Subsequently, the optimal resonance frequency band of the improved signal is selected, and results are depicted in Fig. 16. The analysis bandwidth is determined to be 280 × 4 = 1120 Hz, and the sparsity values for each band’s signals are shown in Fig. 16a. Five optimal frequency bands are chosen with the maximum sparsity value as the target, which are 1.276, 1.275, 1.27, 1.269 and 1.268, respectively, their central frequencies are 1820 Hz, 1960 Hz, 1680 Hz, 2100 Hz and 4200 Hz. The above five band signals are employed for signal reconstruction, which is exhibited in Fig. 16b. Figure 16c shows the envelope spectrum of this reconstruction signal, where the outer race FCF and its harmonics can be identified, the influence of irrelevant noise components is able to be detected but are significantly suppressed when compared with those in the envelope spectrum of the original signal. The experimental bearing can be judged to have an outer race fault by the features introduced above.

Fig. 16
figure 16

Analyzed results of the bearing outer race fault signal using the proposed technique

Analogously, two comparison analysis is carried out to further demonstrate the validity of the proposed technique. The results of selecting the resonance frequency bands directly in the original experimental outer race fault signal are shown in Fig. 17. The bandwidth of each band is still fixed at 1120 Hz. Five optimal resonance frequency bands are determined, whose central frequencies are 7840 Hz, 7420 Hz, 7560 Hz, 7700 Hz and 8680 Hz, their corresponding sparsity values are 1.2743, 1.2741, 1.2738, 1.2737 and 1.2736. These five band signals are used to construct the reconstruction signal presented in Fig. 17a, and its envelope spectrum is presented in Fig. 17b.

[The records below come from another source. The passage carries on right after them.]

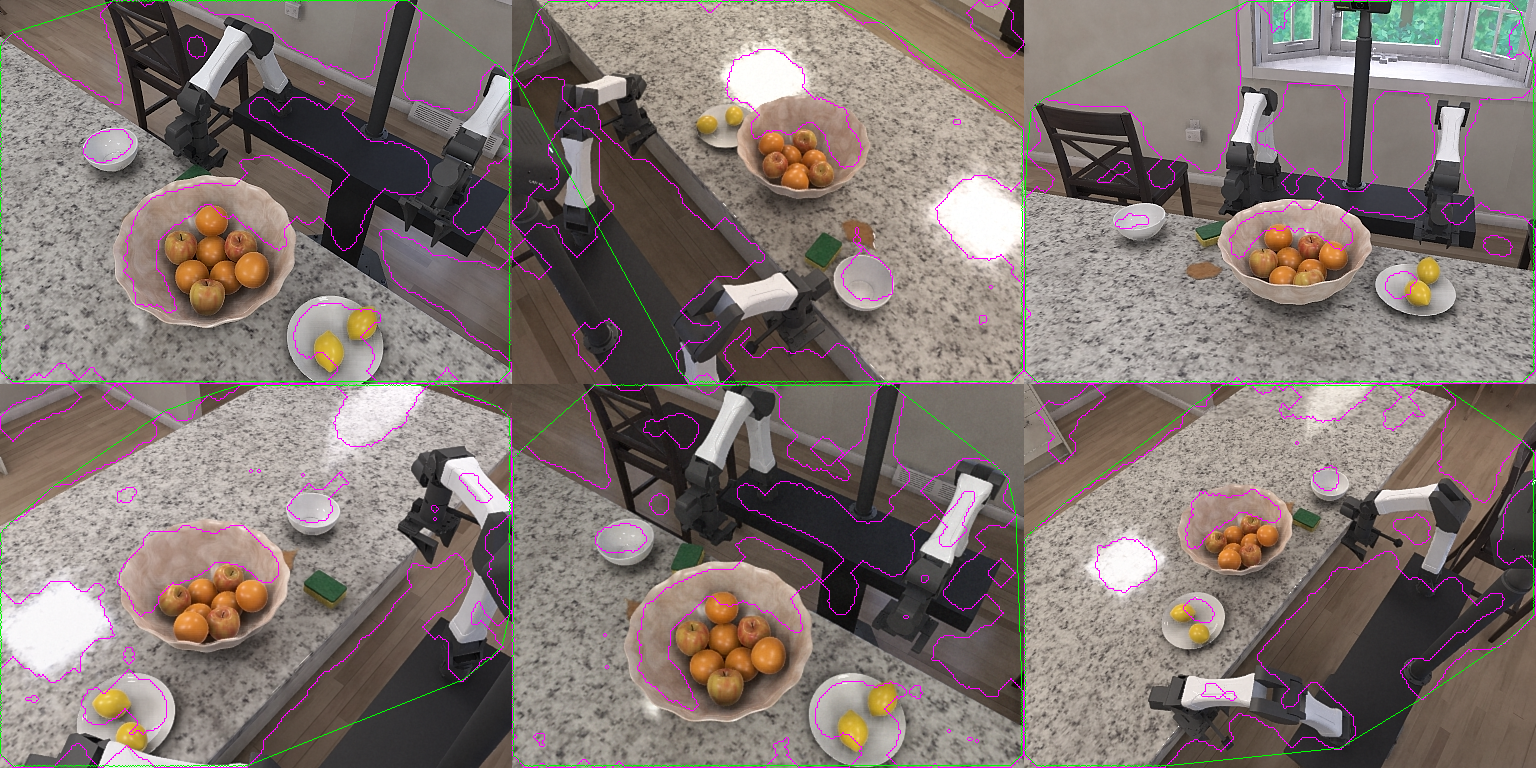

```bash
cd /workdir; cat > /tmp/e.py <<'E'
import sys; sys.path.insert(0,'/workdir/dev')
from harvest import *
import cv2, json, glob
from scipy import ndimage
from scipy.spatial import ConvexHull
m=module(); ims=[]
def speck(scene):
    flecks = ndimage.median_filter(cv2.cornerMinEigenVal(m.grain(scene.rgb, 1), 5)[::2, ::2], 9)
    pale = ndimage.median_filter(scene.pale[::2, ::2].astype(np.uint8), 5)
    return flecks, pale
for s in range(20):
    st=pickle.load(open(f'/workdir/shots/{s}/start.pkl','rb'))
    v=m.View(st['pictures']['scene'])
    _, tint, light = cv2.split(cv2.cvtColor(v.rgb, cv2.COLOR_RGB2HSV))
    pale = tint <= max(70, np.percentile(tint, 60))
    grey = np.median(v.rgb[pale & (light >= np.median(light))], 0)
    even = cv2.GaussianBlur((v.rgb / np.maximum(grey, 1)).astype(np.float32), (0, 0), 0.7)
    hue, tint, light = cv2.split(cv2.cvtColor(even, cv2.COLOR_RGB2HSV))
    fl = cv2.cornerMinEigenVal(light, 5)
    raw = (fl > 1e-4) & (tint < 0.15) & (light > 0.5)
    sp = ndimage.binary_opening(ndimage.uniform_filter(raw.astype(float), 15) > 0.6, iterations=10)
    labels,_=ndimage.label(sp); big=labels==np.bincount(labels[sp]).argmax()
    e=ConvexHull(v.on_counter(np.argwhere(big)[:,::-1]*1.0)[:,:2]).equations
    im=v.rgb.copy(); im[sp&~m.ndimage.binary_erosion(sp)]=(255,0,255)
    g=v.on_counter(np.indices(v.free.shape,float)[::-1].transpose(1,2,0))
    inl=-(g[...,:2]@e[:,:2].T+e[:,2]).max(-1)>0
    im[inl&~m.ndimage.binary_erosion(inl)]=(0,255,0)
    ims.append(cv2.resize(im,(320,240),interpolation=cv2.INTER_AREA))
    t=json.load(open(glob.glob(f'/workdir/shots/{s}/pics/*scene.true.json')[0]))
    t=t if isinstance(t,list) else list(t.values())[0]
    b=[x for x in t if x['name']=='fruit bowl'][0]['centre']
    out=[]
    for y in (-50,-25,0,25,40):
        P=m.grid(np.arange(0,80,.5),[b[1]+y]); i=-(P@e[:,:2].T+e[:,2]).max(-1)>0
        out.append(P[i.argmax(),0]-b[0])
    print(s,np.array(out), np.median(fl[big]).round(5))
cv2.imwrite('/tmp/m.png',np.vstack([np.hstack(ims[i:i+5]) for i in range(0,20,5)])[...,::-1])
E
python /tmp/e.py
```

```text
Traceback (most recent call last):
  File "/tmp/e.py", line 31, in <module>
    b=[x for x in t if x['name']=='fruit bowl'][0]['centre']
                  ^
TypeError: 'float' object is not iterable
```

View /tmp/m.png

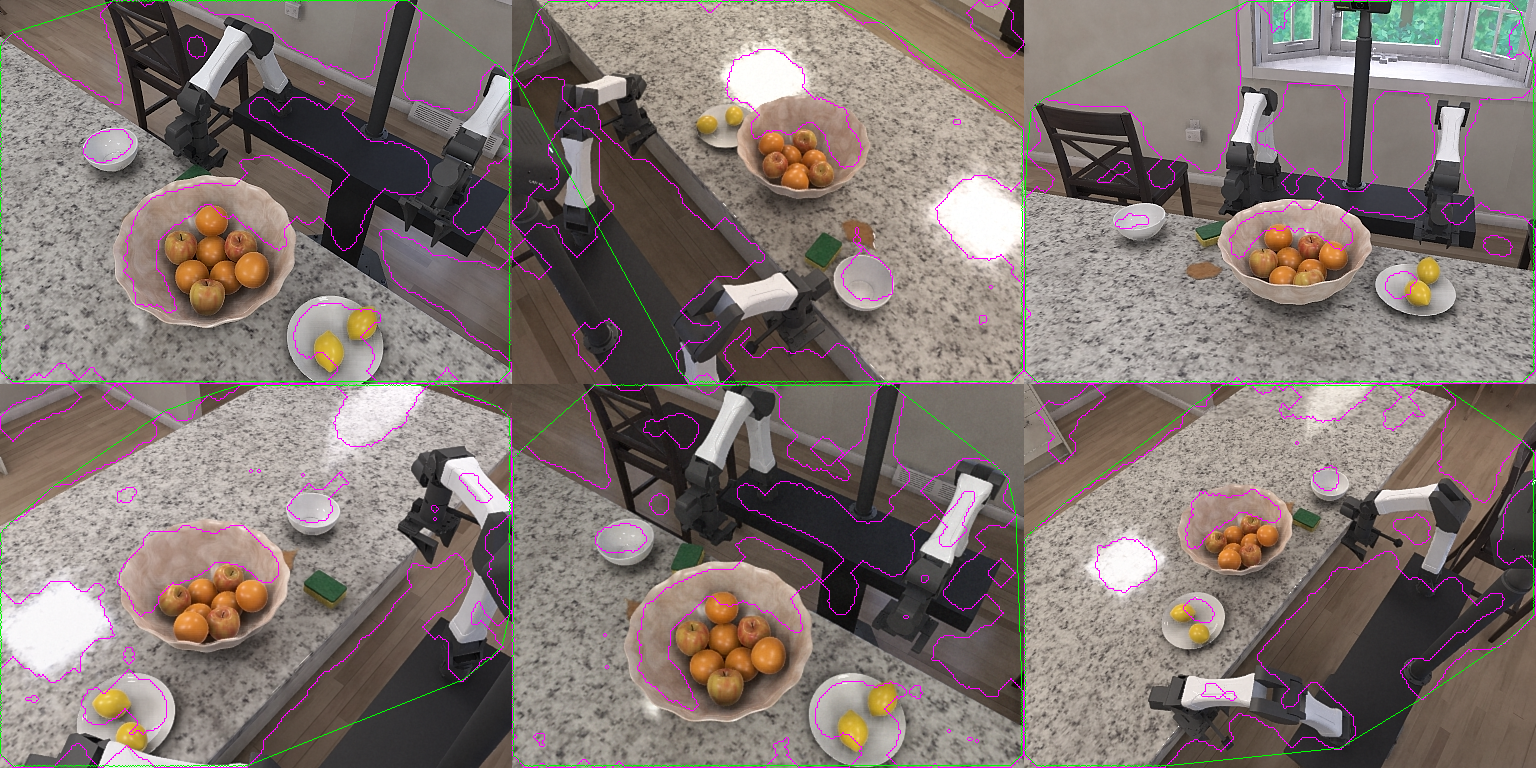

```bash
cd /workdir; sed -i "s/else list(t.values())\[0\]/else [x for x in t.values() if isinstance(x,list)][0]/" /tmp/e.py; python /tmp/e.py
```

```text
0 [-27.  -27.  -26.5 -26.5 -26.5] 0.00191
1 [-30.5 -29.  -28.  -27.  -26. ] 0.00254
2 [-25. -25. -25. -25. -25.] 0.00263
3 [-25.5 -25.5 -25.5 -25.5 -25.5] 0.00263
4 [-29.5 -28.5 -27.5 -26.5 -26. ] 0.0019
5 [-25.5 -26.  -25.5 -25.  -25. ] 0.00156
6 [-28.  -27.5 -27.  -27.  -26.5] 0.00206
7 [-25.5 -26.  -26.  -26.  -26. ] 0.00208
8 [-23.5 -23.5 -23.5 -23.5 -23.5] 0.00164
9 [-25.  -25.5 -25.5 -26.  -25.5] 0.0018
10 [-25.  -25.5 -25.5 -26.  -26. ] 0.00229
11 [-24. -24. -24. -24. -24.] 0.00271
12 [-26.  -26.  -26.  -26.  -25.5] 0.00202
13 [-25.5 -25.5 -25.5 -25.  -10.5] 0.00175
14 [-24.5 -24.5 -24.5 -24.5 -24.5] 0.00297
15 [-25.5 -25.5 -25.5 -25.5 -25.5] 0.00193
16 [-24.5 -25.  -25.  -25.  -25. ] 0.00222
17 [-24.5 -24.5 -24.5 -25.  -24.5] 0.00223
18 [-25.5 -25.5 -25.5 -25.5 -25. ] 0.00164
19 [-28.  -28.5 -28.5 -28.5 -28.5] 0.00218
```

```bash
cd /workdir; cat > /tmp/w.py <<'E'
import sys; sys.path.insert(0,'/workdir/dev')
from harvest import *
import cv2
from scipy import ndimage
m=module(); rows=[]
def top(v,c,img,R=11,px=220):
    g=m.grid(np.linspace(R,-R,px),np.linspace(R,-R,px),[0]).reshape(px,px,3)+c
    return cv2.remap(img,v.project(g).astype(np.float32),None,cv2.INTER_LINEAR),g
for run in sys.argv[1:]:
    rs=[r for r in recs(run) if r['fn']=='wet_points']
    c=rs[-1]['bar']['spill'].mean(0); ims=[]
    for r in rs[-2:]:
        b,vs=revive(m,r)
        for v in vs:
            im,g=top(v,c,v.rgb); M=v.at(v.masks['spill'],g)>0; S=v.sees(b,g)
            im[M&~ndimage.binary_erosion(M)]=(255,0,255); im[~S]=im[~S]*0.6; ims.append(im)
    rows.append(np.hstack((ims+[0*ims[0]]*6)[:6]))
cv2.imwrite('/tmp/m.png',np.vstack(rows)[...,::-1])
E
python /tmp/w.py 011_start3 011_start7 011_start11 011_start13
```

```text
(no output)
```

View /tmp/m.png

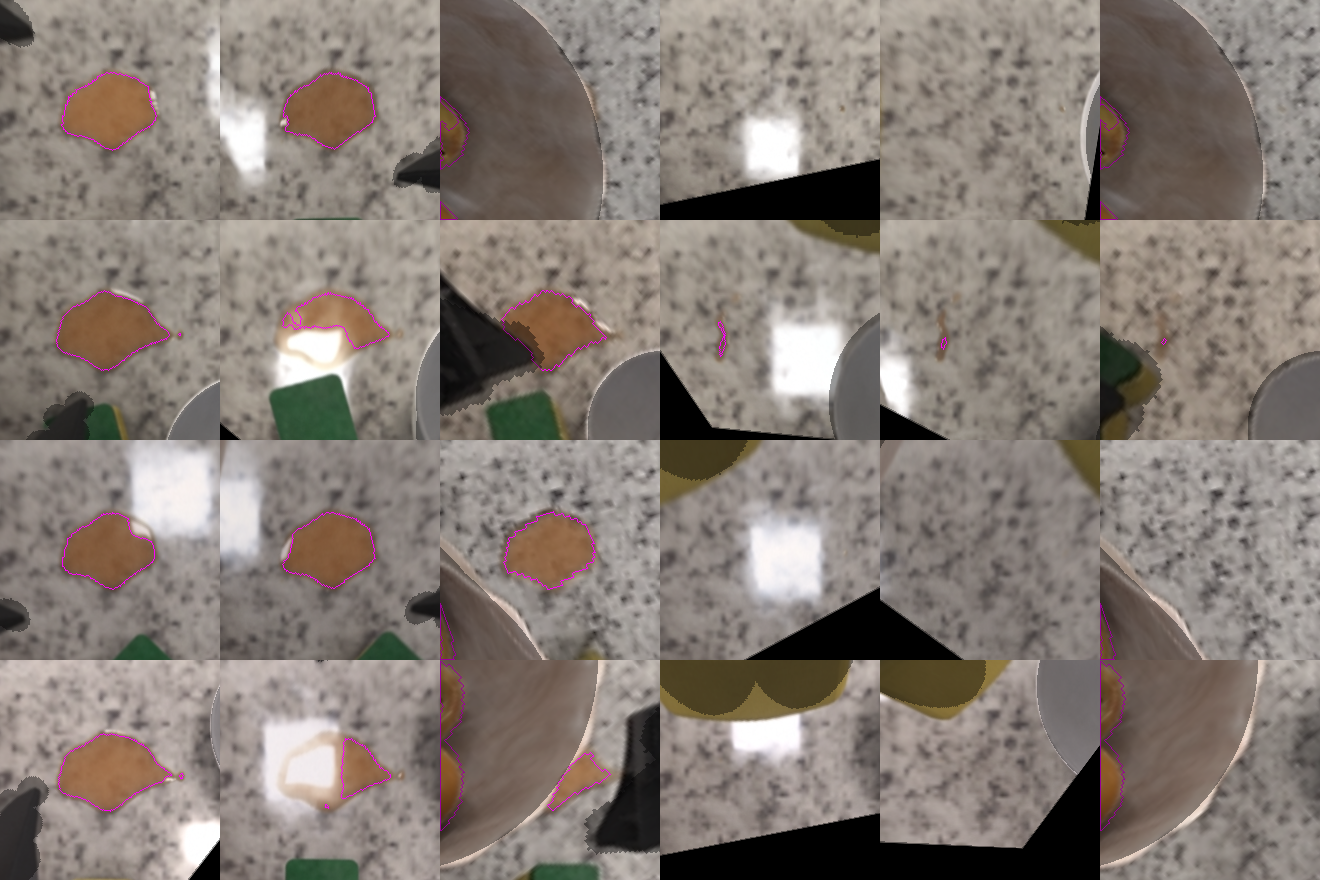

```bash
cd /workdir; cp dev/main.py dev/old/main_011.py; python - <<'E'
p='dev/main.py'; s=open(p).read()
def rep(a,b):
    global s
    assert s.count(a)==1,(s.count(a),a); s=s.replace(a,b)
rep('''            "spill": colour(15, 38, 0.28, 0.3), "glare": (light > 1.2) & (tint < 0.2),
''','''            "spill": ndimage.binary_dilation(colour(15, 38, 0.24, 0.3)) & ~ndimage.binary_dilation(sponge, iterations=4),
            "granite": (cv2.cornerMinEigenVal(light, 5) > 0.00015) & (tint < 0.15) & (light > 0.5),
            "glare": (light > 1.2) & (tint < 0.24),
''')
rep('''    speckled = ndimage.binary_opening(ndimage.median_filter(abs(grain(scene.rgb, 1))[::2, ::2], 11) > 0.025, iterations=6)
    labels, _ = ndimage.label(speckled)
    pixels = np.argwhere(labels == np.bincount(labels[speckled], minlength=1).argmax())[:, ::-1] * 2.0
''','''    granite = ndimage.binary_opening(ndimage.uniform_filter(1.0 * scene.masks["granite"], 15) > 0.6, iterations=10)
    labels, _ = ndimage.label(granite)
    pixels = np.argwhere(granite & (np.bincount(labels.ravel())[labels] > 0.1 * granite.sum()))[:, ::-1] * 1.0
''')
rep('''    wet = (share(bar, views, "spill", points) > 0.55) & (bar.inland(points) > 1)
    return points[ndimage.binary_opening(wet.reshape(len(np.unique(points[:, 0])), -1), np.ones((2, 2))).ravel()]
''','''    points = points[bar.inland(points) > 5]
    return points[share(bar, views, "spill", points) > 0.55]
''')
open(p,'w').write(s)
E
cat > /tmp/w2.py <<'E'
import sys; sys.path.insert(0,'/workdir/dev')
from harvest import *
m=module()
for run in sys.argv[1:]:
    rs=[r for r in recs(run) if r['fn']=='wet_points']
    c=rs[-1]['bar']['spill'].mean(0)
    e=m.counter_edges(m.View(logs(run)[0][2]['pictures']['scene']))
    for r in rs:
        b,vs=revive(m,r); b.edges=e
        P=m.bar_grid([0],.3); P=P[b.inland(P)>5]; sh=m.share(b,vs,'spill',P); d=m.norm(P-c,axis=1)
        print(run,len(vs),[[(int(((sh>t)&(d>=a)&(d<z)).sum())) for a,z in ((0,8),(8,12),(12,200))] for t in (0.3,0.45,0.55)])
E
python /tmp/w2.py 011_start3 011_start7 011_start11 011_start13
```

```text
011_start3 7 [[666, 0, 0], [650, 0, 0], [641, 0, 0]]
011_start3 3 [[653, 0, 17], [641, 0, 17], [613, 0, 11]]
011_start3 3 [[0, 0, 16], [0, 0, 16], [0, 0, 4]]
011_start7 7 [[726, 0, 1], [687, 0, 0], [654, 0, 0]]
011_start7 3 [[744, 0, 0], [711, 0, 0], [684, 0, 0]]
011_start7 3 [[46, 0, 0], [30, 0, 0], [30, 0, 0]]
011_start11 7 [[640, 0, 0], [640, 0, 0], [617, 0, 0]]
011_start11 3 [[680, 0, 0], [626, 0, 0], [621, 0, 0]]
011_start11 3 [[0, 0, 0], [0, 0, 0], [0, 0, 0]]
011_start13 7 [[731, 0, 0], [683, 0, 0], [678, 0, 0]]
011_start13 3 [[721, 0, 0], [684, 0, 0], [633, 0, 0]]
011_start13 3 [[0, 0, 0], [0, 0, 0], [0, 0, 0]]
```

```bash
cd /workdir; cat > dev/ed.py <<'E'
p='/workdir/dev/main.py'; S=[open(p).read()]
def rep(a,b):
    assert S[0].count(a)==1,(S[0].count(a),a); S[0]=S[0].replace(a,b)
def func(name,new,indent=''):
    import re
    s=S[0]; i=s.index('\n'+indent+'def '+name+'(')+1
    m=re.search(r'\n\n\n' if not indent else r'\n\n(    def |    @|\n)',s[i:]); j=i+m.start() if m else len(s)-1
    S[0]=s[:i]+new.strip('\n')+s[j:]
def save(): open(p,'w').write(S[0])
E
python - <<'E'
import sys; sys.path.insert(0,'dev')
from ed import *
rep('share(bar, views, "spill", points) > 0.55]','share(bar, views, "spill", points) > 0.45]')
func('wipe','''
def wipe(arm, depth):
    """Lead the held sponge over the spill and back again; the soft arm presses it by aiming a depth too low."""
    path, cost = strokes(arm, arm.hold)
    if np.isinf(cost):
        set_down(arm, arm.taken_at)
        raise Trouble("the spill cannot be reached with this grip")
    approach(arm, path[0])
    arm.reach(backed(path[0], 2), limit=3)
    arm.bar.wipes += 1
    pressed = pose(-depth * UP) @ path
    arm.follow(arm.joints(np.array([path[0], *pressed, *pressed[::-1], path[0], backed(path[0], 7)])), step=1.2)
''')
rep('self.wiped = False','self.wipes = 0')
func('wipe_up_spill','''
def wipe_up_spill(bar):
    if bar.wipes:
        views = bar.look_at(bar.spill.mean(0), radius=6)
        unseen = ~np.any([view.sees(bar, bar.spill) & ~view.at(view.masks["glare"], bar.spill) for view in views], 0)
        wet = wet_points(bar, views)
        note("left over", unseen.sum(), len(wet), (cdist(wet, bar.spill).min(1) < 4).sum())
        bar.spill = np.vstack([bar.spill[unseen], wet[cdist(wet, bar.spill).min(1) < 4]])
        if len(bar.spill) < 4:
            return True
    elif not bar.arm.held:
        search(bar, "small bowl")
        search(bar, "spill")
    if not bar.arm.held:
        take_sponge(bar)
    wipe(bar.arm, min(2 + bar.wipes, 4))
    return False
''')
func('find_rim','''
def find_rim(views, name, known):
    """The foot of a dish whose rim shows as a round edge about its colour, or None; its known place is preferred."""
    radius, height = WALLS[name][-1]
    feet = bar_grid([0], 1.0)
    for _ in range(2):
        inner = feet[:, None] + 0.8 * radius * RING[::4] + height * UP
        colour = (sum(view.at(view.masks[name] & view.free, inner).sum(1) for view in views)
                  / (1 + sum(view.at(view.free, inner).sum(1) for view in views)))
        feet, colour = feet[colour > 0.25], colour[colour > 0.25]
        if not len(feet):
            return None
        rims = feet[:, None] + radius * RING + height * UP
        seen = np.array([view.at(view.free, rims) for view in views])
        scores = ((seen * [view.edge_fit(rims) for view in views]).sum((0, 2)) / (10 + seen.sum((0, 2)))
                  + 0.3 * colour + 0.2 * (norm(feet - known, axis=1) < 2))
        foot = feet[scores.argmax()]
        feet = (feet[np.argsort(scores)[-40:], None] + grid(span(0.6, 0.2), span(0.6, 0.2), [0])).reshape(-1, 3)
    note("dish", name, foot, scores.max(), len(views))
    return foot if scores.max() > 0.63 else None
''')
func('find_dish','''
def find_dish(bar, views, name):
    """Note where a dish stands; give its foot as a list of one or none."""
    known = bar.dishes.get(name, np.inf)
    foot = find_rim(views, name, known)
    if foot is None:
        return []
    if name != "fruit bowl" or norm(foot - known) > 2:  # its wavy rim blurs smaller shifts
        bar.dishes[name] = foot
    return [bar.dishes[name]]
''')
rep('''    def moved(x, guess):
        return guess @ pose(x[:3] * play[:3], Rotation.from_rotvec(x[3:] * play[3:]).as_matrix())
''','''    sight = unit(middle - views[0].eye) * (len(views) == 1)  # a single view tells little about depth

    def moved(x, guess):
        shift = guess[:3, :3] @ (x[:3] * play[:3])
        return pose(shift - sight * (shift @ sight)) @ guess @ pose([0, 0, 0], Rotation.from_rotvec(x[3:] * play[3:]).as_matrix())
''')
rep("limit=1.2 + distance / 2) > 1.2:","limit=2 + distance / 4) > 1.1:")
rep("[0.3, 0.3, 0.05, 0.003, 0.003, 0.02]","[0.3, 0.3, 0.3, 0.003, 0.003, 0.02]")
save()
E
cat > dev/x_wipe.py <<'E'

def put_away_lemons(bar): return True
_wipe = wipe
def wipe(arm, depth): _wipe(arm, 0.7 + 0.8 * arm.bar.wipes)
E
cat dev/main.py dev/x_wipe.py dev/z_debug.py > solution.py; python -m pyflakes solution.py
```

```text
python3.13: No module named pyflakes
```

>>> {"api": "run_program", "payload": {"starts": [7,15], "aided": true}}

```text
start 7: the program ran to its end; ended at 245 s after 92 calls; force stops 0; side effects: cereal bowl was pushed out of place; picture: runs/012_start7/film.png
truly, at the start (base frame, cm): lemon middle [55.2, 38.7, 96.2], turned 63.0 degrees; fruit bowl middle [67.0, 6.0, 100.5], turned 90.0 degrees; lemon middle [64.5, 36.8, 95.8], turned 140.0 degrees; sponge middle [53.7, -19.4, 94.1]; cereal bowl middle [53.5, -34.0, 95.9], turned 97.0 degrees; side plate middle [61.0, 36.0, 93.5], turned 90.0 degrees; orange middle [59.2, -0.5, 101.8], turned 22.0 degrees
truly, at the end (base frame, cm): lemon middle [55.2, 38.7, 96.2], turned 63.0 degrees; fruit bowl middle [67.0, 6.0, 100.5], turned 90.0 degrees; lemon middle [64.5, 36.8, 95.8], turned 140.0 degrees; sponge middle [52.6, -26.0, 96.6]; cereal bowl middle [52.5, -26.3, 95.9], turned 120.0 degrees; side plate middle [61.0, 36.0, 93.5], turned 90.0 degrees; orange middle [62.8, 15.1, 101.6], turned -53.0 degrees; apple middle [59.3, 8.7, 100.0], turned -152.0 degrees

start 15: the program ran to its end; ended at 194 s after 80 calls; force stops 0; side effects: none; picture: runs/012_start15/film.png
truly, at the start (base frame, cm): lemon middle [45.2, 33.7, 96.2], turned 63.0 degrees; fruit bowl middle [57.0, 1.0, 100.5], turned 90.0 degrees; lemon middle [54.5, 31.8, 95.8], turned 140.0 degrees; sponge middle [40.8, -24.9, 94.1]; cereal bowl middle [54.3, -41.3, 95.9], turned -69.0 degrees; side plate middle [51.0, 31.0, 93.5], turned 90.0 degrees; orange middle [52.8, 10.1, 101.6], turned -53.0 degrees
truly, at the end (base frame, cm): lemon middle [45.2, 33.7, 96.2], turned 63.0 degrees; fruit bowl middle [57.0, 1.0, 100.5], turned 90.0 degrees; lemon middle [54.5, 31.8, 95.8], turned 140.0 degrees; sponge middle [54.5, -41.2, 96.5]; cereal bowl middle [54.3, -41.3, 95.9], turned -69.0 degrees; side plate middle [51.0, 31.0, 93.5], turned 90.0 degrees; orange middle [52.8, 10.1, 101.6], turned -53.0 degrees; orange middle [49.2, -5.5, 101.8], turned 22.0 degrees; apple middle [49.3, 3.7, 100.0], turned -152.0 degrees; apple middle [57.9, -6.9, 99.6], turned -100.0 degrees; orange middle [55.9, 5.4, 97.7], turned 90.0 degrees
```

This feature map fails to extract any fault feature information, and the interference components are obvious.

Fig. 17
figure 17

Analyzed results of the bearing outer race fault signal by choosing the optimal resonance band directly

Then the measured bearing outer race defect signal is analyzed using the Fast Kurtogram method. According to the results in Fig. 18, the central frequency and bandwidth of the optimal analysis band are 8533 Hz and 682 Hz respectively, but no fault information is identified from the squared envelope spectrum of the optimal band signal, the strong background interference components result in large impacts. Based on the previous analysis, the effectiveness of the method in this paper is further verified.

Fig. 18
figure 18

Analyzed results of the bearing outer race fault signal using the Fast Kurtogram

6 Conclusion

In this paper, an ISAM-based fault diagnosis method for REB is proposed to detect the bearing faults seriously affected by strong background interference, and both the feature components enhancement and the interference components suppression are taken into consideration, which has certain practical engineering value. Through the research some conclusions can be drawn as follows.

  1. (1)

    The signal distortion and interference enhancement are suppressed first, and then the optimal MO selection based on the maximum HSI index can ensure the effect of fault feature enhancement and reduce the blindness of the analysis.

  2. (2)

    The optimal resonance frequency band selection and signal reconstruction is conducted with the maximum sparsity value as the target, which can further reduce the interference of irrelevant components, and highlight the fault signatures of REB.

  3. (3)

    Simulation bearing inner race defect signal, experimental bearing inner and outer race defect signals are all employed to verify the effectiveness of the method. Results show that this method can effectively suppress the interference of strong background noise and extract the abundant bearing fault characteristics. A series of comparisons further highlight the validity of this paper’s method in weak fault feature extraction.